LONDON — European stocks extended losses on Friday amid a global downturn, as weak U.S. economic data sparked fears of a recession.

The regional Stoxx 600 index provisionally closed 2.82% lower, its worst day since December 2022 according to LSEG data. The index also fell below the 500 point mark for the first time since April, LSEG data showed.

All major bourses and almost all sectors were in the red, with tech stocks closing nearly 6% lower.U.S. giant Intel fell as much as 28% in morning trading after reporting a big earnings miss.

Financial services were down another 5.22% Friday, as banks fell 4.35%.

Global markets have been pulled lower by a flurry of central bank action — with the Bank of England cutting interest rates for the first time since 2020 on Thursday, the U.S. Federal Reserve holding rates and the Bank of Japan raising them this week — along with shaky corporate earnings and data releases.
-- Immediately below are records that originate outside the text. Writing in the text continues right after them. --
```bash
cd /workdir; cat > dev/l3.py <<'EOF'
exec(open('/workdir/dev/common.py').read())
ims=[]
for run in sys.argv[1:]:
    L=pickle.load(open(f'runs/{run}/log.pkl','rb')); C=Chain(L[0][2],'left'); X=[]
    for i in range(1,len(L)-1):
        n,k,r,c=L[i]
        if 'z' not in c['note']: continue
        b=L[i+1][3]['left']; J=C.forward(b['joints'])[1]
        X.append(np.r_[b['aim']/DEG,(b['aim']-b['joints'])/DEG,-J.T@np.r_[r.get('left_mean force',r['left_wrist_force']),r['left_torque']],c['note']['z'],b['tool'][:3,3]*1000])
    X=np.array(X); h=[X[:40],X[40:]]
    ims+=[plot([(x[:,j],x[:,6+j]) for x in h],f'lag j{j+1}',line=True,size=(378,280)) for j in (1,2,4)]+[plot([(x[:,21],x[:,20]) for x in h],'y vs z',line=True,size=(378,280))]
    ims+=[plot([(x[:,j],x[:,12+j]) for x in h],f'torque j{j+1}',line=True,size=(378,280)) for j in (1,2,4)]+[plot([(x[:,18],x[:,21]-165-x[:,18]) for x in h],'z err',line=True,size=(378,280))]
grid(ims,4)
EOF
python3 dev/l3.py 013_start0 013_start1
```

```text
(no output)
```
The Thursday decision took the British central bank's key interest rate from 5.25% to 5%, following a narrow 5-4 vote among policymakers. Markets had not been fully convinced that the BOE would take the step.

BOE Governor Andrew Bailey told CNBC that the direction for interest rates was "pretty clear," but he would not comment on the extent or timing of further cuts and said services inflation and wage data would be watched closely. Market pricing suggests expectations for a rate hold in September, followed by another rate trim in November.

U.S. stock markets tumbled on Friday, as jitters grew around the state of the economy and recessionary concerns grew.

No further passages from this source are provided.